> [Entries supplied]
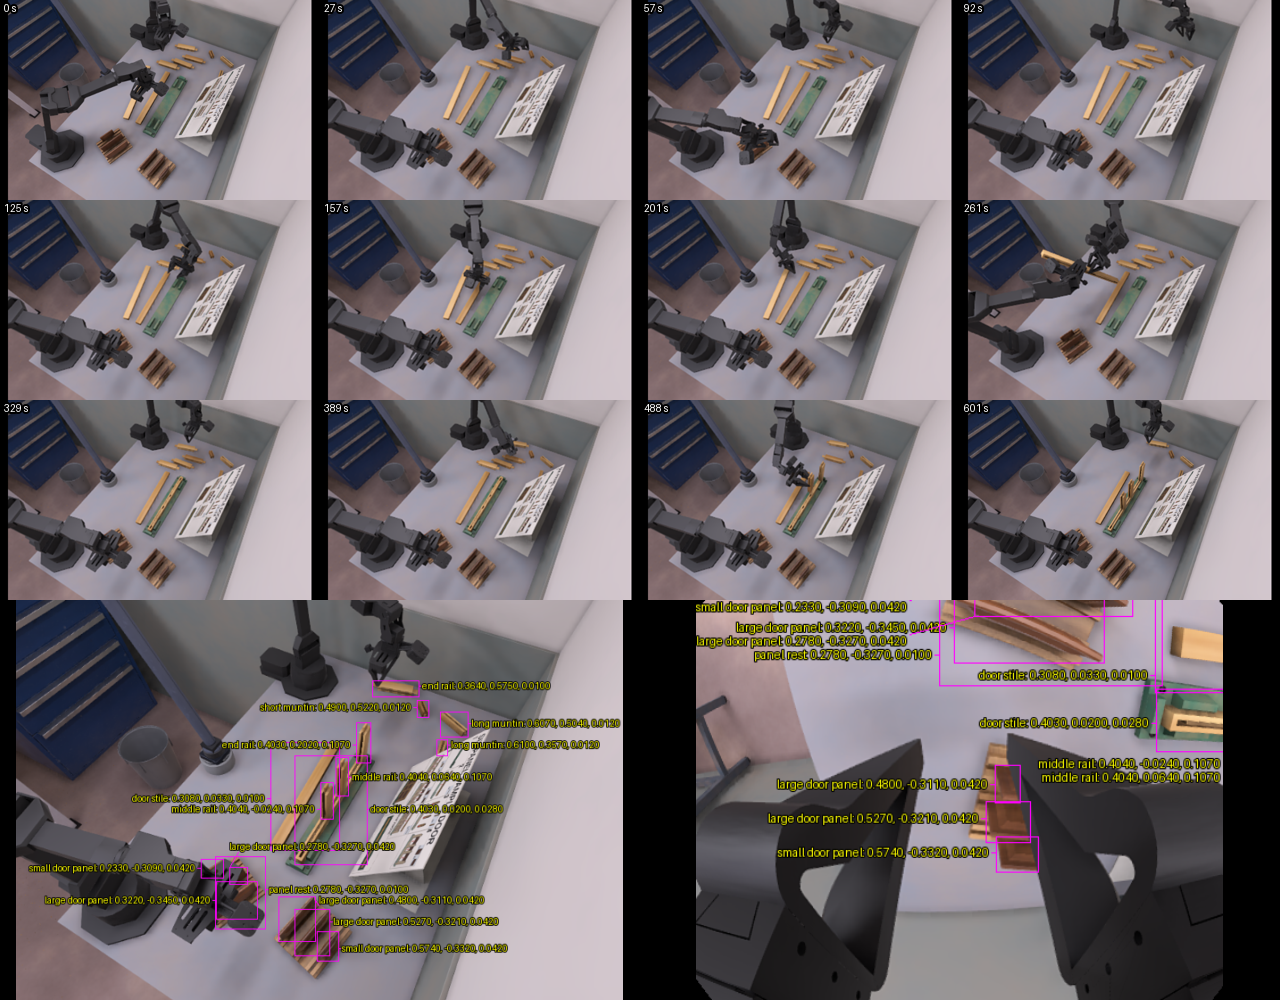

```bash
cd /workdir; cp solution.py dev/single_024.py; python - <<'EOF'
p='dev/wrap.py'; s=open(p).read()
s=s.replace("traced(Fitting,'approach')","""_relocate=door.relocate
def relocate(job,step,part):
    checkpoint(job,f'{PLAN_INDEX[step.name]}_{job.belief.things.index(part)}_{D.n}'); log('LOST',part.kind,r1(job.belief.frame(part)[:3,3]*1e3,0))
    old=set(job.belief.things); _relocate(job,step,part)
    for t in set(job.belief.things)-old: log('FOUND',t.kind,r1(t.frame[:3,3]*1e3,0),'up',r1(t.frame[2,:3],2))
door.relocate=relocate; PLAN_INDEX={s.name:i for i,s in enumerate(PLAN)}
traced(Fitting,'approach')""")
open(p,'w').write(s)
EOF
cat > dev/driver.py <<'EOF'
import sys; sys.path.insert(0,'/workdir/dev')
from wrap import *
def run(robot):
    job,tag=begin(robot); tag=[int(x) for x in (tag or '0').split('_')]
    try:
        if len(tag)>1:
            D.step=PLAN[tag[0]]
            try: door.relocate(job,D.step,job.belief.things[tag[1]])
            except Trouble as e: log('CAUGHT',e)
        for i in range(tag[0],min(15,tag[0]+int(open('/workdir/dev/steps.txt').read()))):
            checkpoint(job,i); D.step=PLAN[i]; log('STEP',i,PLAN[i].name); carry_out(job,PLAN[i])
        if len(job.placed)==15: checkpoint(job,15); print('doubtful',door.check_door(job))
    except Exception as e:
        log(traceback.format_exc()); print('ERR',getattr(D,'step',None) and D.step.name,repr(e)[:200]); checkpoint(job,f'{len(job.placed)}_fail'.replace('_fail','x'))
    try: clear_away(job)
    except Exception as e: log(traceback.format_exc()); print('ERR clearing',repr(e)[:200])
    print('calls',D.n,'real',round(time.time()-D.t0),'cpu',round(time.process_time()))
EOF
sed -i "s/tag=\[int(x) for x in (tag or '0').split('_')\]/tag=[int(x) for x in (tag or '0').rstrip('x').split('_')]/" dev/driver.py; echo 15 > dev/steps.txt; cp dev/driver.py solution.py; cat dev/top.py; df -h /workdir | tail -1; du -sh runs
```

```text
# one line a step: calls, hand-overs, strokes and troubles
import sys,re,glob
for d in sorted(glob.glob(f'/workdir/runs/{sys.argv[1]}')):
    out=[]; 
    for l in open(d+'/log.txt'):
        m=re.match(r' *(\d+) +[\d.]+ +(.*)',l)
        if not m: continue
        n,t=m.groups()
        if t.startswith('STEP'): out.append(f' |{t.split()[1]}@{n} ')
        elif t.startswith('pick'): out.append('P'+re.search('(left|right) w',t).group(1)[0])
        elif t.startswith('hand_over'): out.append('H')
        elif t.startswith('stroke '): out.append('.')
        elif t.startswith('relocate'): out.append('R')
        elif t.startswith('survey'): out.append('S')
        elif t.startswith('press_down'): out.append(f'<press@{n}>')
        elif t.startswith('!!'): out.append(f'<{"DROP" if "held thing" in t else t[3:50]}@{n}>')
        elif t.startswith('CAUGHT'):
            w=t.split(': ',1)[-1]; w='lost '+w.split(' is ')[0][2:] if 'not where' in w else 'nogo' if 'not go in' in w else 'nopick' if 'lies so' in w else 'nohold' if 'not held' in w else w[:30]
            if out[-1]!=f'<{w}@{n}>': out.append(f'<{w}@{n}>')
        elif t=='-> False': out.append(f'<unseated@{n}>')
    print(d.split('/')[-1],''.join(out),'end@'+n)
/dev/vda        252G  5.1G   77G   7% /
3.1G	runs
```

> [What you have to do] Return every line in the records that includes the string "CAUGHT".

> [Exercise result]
            except Trouble as e: log('CAUGHT',e)
        elif t.startswith('CAUGHT'):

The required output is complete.